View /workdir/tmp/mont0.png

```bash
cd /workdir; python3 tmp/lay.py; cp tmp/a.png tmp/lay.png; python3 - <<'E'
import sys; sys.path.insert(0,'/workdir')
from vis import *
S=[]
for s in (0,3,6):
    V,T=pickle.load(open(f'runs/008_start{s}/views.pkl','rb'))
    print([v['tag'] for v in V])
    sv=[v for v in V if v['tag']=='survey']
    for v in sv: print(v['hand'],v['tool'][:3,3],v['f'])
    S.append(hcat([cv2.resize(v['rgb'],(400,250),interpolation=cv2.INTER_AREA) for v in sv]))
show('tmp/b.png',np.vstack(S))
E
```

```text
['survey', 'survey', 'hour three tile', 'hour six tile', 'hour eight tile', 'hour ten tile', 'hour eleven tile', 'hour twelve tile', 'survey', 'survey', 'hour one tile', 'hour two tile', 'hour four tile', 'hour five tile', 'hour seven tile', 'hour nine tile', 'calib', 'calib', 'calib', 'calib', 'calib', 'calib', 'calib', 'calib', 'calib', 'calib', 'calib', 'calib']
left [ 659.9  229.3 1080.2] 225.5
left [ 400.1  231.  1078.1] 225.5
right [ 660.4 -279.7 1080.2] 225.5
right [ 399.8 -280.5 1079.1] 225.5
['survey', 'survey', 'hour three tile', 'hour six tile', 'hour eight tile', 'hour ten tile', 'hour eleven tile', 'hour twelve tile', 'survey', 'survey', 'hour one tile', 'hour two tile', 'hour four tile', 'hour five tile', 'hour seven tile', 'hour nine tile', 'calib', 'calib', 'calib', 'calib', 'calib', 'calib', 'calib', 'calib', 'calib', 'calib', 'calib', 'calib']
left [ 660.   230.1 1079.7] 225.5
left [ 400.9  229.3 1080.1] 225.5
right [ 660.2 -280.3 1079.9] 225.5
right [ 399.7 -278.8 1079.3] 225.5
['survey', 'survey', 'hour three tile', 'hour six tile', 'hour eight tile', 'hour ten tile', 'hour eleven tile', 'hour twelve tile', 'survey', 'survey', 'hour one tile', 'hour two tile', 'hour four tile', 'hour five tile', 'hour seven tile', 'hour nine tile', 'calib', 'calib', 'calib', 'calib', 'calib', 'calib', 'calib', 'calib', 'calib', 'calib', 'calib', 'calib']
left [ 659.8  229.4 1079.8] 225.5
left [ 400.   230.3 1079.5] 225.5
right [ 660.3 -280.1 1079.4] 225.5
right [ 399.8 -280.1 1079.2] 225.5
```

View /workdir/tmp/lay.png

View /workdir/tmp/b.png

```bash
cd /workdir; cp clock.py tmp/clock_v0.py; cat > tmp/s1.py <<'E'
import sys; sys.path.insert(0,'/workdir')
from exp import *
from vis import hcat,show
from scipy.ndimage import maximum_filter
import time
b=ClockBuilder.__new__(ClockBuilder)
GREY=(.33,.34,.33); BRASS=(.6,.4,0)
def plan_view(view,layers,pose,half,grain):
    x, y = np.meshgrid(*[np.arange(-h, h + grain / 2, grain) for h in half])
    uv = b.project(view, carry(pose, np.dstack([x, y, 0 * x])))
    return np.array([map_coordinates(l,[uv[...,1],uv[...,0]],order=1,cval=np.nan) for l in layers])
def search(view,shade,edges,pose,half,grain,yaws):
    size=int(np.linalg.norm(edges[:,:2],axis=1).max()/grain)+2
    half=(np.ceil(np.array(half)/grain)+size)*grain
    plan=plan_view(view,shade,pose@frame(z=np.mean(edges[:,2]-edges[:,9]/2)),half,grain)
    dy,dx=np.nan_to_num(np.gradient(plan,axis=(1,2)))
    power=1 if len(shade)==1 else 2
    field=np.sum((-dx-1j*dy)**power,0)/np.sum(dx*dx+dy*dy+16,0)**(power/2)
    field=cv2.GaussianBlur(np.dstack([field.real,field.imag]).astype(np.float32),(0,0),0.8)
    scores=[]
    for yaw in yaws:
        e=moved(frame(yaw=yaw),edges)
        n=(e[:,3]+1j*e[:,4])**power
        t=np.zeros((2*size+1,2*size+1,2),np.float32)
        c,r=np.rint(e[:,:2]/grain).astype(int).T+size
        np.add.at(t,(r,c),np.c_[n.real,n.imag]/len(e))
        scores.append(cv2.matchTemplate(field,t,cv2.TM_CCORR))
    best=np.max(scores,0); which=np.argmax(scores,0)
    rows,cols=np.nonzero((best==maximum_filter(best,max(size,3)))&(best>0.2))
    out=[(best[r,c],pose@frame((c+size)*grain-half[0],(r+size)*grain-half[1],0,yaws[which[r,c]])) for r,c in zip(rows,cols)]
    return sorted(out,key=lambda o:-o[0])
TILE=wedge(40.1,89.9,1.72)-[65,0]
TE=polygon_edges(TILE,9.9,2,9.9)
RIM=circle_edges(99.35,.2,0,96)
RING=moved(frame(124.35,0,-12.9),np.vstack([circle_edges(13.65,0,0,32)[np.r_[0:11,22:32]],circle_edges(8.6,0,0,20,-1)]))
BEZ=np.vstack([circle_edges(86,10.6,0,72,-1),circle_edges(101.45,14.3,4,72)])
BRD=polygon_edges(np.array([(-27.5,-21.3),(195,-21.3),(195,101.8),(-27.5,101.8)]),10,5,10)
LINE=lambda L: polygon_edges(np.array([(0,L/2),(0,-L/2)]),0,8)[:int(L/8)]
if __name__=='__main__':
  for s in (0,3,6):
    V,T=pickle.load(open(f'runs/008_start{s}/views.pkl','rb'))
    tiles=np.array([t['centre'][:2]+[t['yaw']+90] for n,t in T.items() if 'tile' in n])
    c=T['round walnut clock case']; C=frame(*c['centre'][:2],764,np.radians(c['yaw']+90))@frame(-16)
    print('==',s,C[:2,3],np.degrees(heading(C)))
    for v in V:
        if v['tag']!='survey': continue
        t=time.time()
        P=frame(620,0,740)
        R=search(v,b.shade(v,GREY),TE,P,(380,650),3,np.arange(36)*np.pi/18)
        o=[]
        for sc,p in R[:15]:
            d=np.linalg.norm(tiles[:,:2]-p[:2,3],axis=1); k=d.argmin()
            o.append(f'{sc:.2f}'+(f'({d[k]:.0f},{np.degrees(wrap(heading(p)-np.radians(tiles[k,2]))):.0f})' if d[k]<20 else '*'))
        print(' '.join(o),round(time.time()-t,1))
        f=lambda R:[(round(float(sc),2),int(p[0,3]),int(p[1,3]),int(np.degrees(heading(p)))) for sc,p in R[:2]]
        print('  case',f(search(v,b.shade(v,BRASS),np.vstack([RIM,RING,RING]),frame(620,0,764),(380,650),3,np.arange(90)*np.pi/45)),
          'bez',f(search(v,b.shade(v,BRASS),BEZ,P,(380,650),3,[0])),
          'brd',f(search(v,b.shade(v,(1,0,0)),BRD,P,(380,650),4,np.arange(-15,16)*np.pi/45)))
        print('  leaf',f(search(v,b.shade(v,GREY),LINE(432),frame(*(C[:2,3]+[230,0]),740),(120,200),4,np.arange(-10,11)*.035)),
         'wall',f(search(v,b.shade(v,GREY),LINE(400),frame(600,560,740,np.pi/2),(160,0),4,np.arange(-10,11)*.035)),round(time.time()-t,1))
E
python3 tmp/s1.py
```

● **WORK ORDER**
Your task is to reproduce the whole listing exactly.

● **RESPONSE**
View /workdir/tmp/mont0.png

```bash
cd /workdir; python3 tmp/lay.py; cp tmp/a.png tmp/lay.png; python3 - <<'E'
import sys; sys.path.insert(0,'/workdir')
from vis import *
S=[]
for s in (0,3,6):
    V,T=pickle.load(open(f'runs/008_start{s}/views.pkl','rb'))
    print([v['tag'] for v in V])
    sv=[v for v in V if v['tag']=='survey']
    for v in sv: print(v['hand'],v['tool'][:3,3],v['f'])
    S.append(hcat([cv2.resize(v['rgb'],(400,250),interpolation=cv2.INTER_AREA) for v in sv]))
show('tmp/b.png',np.vstack(S))
E
```

```text
['survey', 'survey', 'hour three tile', 'hour six tile', 'hour eight tile', 'hour ten tile', 'hour eleven tile', 'hour twelve tile', 'survey', 'survey', 'hour one tile', 'hour two tile', 'hour four tile', 'hour five tile', 'hour seven tile', 'hour nine tile', 'calib', 'calib', 'calib', 'calib', 'calib', 'calib', 'calib', 'calib', 'calib', 'calib', 'calib', 'calib']
left [ 659.9  229.3 1080.2] 225.5
left [ 400.1  231.  1078.1] 225.5
right [ 660.4 -279.7 1080.2] 225.5
right [ 399.8 -280.5 1079.1] 225.5
['survey', 'survey', 'hour three tile', 'hour six tile', 'hour eight tile', 'hour ten tile', 'hour eleven tile', 'hour twelve tile', 'survey', 'survey', 'hour one tile', 'hour two tile', 'hour four tile', 'hour five tile', 'hour seven tile', 'hour nine tile', 'calib', 'calib', 'calib', 'calib', 'calib', 'calib', 'calib', 'calib', 'calib', 'calib', 'calib', 'calib']
left [ 660.   230.1 1079.7] 225.5
left [ 400.9  229.3 1080.1] 225.5
right [ 660.2 -280.3 1079.9] 225.5
right [ 399.7 -278.8 1079.3] 225.5
['survey', 'survey', 'hour three tile', 'hour six tile', 'hour eight tile', 'hour ten tile', 'hour eleven tile', 'hour twelve tile', 'survey', 'survey', 'hour one tile', 'hour two tile', 'hour four tile', 'hour five tile', 'hour seven tile', 'hour nine tile', 'calib', 'calib', 'calib', 'calib', 'calib', 'calib', 'calib', 'calib', 'calib', 'calib', 'calib', 'calib']
left [ 659.8  229.4 1079.8] 225.5
left [ 400.   230.3 1079.5] 225.5
right [ 660.3 -280.1 1079.4] 225.5
right [ 399.8 -280.1 1079.2] 225.5
```

View /workdir/tmp/lay.png

View /workdir/tmp/b.png

```bash
cd /workdir; cp clock.py tmp/clock_v0.py; cat > tmp/s1.py <<'E'
import sys; sys.path.insert(0,'/workdir')
from exp import *
from vis import hcat,show
from scipy.ndimage import maximum_filter
import time
b=ClockBuilder.__new__(ClockBuilder)
GREY=(.33,.34,.33); BRASS=(.6,.4,0)
def plan_view(view,layers,pose,half,grain):
    x, y = np.meshgrid(*[np.arange(-h, h + grain / 2, grain) for h in half])
    uv = b.project(view, carry(pose, np.dstack([x, y, 0 * x])))
    return np.array([map_coordinates(l,[uv[...,1],uv[...,0]],order=1,cval=np.nan) for l in layers])
def search(view,shade,edges,pose,half,grain,yaws):
    size=int(np.linalg.norm(edges[:,:2],axis=1).max()/grain)+2
    half=(np.ceil(np.array(half)/grain)+size)*grain
    plan=plan_view(view,shade,pose@frame(z=np.mean(edges[:,2]-edges[:,9]/2)),half,grain)
    dy,dx=np.nan_to_num(np.gradient(plan,axis=(1,2)))
    power=1 if len(shade)==1 else 2
    field=np.sum((-dx-1j*dy)**power,0)/np.sum(dx*dx+dy*dy+16,0)**(power/2)
    field=cv2.GaussianBlur(np.dstack([field.real,field.imag]).astype(np.float32),(0,0),0.8)
    scores=[]
    for yaw in yaws:
        e=moved(frame(yaw=yaw),edges)
        n=(e[:,3]+1j*e[:,4])**power
        t=np.zeros((2*size+1,2*size+1,2),np.float32)
        c,r=np.rint(e[:,:2]/grain).astype(int).T+size
        np.add.at(t,(r,c),np.c_[n.real,n.imag]/len(e))
        scores.append(cv2.matchTemplate(field,t,cv2.TM_CCORR))
    best=np.max(scores,0); which=np.argmax(scores,0)
    rows,cols=np.nonzero((best==maximum_filter(best,max(size,3)))&(best>0.2))
    out=[(best[r,c],pose@frame((c+size)*grain-half[0],(r+size)*grain-half[1],0,yaws[which[r,c]])) for r,c in zip(rows,cols)]
    return sorted(out,key=lambda o:-o[0])
TILE=wedge(40.1,89.9,1.72)-[65,0]
TE=polygon_edges(TILE,9.9,2,9.9)
RIM=circle_edges(99.35,.2,0,96)
RING=moved(frame(124.35,0,-12.9),np.vstack([circle_edges(13.65,0,0,32)[np.r_[0:11,22:32]],circle_edges(8.6,0,0,20,-1)]))
BEZ=np.vstack([circle_edges(86,10.6,0,72,-1),circle_edges(101.45,14.3,4,72)])
BRD=polygon_edges(np.array([(-27.5,-21.3),(195,-21.3),(195,101.8),(-27.5,101.8)]),10,5,10)
LINE=lambda L: polygon_edges(np.array([(0,L/2),(0,-L/2)]),0,8)[:int(L/8)]
if __name__=='__main__':
  for s in (0,3,6):
    V,T=pickle.load(open(f'runs/008_start{s}/views.pkl','rb'))
    tiles=np.array([t['centre'][:2]+[t['yaw']+90] for n,t in T.items() if 'tile' in n])
    c=T['round walnut clock case']; C=frame(*c['centre'][:2],764,np.radians(c['yaw']+90))@frame(-16)
    print('==',s,C[:2,3],np.degrees(heading(C)))
    for v in V:
        if v['tag']!='survey': continue
        t=time.time()
        P=frame(620,0,740)
        R=search(v,b.shade(v,GREY),TE,P,(380,650),3,np.arange(36)*np.pi/18)
        o=[]
        for sc,p in R[:15]:
            d=np.linalg.norm(tiles[:,:2]-p[:2,3],axis=1); k=d.argmin()
            o.append(f'{sc:.2f}'+(f'({d[k]:.0f},{np.degrees(wrap(heading(p)-np.radians(tiles[k,2]))):.0f})' if d[k]<20 else '*'))
        print(' '.join(o),round(time.time()-t,1))
        f=lambda R:[(round(float(sc),2),int(p[0,3]),int(p[1,3]),int(np.degrees(heading(p)))) for sc,p in R[:2]]
        print('  case',f(search(v,b.shade(v,BRASS),np.vstack([RIM,RING,RING]),frame(620,0,764),(380,650),3,np.arange(90)*np.pi/45)),
          'bez',f(search(v,b.shade(v,BRASS),BEZ,P,(380,650),3,[0])),
          'brd',f(search(v,b.shade(v,(1,0,0)),BRD,P,(380,650),4,np.arange(-15,16)*np.pi/45)))
        print('  leaf',f(search(v,b.shade(v,GREY),LINE(432),frame(*(C[:2,3]+[230,0]),740),(120,200),4,np.arange(-10,11)*.035)),
         'wall',f(search(v,b.shade(v,GREY),LINE(400),frame(600,560,740,np.pi/2),(160,0),4,np.arange(-10,11)*.035)),round(time.time()-t,1))
E
python3 tmp/s1.py
```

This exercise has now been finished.